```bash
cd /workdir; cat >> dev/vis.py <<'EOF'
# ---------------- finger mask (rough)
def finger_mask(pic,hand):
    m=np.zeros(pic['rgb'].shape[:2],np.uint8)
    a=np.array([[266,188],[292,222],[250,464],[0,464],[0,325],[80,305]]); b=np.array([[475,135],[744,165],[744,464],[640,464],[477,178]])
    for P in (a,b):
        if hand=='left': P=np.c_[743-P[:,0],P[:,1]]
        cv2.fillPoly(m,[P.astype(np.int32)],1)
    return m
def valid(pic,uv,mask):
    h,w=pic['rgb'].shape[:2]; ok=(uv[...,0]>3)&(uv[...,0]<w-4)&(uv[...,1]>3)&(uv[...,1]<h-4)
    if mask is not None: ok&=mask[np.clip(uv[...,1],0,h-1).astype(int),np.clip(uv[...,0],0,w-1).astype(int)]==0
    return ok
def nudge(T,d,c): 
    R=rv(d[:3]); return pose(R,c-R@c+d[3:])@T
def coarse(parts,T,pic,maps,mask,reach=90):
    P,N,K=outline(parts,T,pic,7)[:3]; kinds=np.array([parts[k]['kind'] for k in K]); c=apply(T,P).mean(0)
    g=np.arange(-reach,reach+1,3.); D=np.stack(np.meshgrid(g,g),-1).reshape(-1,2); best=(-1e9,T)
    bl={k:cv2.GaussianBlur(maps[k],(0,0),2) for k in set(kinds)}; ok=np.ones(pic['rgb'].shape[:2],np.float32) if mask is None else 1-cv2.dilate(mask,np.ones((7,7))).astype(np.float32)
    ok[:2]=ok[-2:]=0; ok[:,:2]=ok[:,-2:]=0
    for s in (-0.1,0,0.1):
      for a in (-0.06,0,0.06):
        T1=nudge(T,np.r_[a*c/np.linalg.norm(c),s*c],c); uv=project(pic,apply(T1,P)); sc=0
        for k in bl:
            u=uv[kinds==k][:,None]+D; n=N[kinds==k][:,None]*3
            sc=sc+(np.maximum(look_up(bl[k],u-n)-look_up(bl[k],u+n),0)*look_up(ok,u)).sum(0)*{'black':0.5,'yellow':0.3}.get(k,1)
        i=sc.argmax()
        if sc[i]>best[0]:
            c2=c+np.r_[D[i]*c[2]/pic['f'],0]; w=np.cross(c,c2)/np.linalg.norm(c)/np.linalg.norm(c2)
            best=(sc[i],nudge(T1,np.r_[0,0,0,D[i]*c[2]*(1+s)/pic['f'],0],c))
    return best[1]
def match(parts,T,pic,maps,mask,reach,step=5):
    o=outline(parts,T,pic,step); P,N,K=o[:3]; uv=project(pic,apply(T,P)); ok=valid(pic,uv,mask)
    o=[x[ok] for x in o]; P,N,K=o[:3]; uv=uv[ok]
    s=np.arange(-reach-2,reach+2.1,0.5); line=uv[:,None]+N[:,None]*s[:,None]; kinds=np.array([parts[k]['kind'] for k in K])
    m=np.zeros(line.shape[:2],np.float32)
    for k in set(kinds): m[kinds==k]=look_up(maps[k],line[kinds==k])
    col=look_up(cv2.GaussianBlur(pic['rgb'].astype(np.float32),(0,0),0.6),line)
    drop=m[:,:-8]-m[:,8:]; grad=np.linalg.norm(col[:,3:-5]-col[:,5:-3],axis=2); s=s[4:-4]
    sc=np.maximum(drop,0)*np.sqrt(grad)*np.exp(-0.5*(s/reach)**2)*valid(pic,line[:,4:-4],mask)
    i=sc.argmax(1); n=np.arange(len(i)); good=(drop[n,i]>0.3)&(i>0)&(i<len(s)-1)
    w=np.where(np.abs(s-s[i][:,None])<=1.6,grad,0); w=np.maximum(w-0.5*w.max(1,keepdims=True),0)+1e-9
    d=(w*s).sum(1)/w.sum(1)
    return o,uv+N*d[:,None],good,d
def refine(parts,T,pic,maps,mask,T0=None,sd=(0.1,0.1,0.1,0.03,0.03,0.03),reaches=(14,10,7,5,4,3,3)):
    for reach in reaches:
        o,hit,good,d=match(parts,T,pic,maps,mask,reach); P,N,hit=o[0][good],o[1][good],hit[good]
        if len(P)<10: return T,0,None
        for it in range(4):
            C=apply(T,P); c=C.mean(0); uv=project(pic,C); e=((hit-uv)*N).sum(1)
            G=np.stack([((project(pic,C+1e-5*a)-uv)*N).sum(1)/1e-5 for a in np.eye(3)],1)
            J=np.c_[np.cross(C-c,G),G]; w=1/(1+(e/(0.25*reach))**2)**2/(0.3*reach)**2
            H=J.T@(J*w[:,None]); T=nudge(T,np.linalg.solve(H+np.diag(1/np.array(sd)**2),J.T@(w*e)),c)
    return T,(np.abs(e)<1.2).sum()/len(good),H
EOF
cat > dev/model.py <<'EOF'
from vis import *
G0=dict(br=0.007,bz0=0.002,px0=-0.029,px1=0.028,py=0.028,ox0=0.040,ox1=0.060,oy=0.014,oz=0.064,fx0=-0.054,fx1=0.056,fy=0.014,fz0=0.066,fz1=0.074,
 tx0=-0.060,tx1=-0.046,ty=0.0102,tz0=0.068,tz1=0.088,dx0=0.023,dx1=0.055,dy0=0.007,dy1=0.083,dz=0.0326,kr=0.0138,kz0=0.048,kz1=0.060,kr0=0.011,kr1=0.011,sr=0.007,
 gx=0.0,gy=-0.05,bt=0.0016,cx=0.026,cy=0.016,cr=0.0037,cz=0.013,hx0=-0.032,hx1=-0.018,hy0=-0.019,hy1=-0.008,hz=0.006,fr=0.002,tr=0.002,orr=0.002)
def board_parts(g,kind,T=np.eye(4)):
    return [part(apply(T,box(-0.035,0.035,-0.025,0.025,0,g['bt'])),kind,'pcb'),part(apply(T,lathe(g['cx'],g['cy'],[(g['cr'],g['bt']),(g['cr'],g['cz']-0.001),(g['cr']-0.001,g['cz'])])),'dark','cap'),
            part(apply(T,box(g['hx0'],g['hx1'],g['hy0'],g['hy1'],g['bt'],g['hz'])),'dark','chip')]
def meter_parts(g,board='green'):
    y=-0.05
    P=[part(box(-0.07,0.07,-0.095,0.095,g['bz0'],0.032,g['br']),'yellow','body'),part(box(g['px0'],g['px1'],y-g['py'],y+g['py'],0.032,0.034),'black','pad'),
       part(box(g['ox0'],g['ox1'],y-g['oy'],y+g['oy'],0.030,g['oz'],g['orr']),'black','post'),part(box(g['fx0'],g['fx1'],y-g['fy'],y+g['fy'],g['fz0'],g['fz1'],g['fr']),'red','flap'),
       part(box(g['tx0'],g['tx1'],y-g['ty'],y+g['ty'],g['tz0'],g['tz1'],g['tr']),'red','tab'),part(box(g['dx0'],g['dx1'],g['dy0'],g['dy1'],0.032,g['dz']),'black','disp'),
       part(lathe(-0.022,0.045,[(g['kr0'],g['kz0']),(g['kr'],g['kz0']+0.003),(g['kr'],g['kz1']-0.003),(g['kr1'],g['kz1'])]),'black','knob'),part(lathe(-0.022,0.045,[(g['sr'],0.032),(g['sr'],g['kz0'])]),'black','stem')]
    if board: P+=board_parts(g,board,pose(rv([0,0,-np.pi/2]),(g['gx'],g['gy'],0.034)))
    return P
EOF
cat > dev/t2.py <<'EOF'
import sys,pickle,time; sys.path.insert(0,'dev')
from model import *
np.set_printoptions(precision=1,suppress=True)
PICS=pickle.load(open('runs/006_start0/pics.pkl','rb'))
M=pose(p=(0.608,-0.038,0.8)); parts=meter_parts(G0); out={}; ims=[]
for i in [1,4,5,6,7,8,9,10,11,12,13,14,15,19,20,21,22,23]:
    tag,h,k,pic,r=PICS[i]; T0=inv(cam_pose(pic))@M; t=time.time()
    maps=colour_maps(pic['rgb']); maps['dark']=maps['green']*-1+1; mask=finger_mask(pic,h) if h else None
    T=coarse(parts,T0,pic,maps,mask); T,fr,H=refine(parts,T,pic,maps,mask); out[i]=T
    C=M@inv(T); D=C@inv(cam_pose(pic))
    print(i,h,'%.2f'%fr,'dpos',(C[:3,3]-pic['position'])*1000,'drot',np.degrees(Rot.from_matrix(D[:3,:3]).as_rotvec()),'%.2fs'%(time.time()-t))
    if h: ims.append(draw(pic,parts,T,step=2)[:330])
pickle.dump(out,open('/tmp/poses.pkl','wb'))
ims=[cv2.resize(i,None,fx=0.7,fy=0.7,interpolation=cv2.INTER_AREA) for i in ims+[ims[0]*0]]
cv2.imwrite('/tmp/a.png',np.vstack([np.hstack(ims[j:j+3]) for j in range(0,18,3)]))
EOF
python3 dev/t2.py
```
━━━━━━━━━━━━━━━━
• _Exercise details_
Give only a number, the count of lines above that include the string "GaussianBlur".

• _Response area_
2